On God my salvation and my glory rest;
The rock of my strength, my refuge is in God.
Trust in Him at all times, O people;
Pour out your heart before Him;
God is a refuge for us. Selah.
I’ve been very busy lately and need to rest a lot, so this image and Psalm passage seemed appropriate for me right now—and I hope for you too, Beloved!
Resting in His arms…
Today I’d like to talk about physical rest.
I used to be quite the multi-tasker, but then I believe most women are very good at doing more than one thing at a time. It’s the way we’re wired. If we’re not working on at least two things at once, our minds are whirling with thoughts and ideas for what needs doing next. Some nights all those jumbled thoughts keep us from getting to sleep.
Can I get a high five here? Oh, sorry. You probably don’t have a free hand what with having to juggle all those tasks.
I can still remember when I was able to do about five things at the same time and actually wonder what else I could accomplish?
That was then. Fast forward to my “new normal.”
About twelve years ago, after many lab tests and doctors’ visits, I was told that my daily severe all-over pain and mind-numbing fatigue were the result of Fibromyalgia (FMS) and Chronic Fatigue Syndrome (CFS). While I was somewhat relieved to have some kind of a name for what I was going through, my mind refused to believe it. I was only working part-time then—3 days a week for 4 hours a day—but it got to the point where I was spending all my days off recuperating from working those 4 hours the day before. And I was still a newlywed whose husband was probably wondering what he had gotten into!

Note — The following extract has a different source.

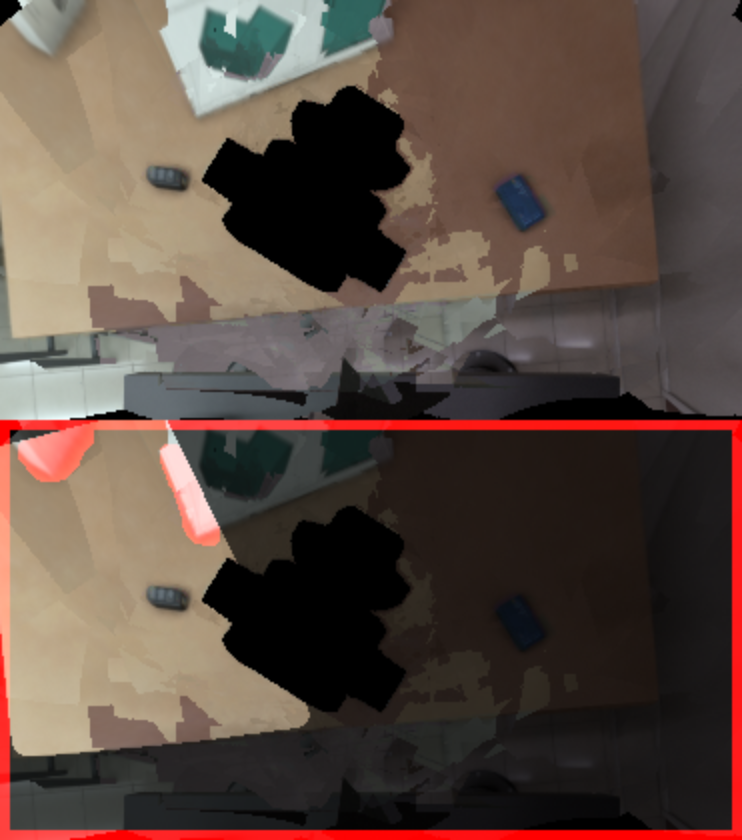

Even when I finally quit my job, my mind still refused to wrap itself around the fact that I needed to change my habits. I remember that I quit working around mid-November and then spent the next month sewing Christmas gifts for my friends and family for hours and hours each day. By Christmas I was beyond exhausted and starting to realize I needed to rethink some things.
Easier thought than done.
What is is about resting that many of us have trouble with? Is it because we have never really learned how to rest? Could it be that we need to fill every minute with something because it keeps us from thinking too much? Or maybe we believe we’re worth more if we’re producing some kind of work all the time?
Chalk up that last one for me.
Except for a few years when my children were very young and a sabbatical in 1996, I had worked my whole adult life. When I was forced to stop working in 2000, I felt… worthless. I had always seen myself as proficient, reliable, hard-working—you know, a “can-do” kind of person. Someone everyone could always count on.
And that’s exactly when the Lord showed me that instead of relying on Him, I was relying on my own strength. And guess what? That strength was gone.
Beloved, maybe you see yourself in one or more of these scenarios. It’s okay. You can admit it.
Even though I was in denial for many years about this, I finally get it. Where before I could easily clean my entire house in a couple of hours, these days my house is never completely clean because I can only do one thing at a time and then I need to rest. I’m talking about sweeping the floor one day and wet mopping it the next (or the next) day, depending on how I’m feeling. Some days the only thing I can accomplish is nuking something for dinner.
And that’s okay!
My hubby is fond of quoting a line from a M*A*S*H episode to help me slow down:
“I do one thing at a time and I do it well.”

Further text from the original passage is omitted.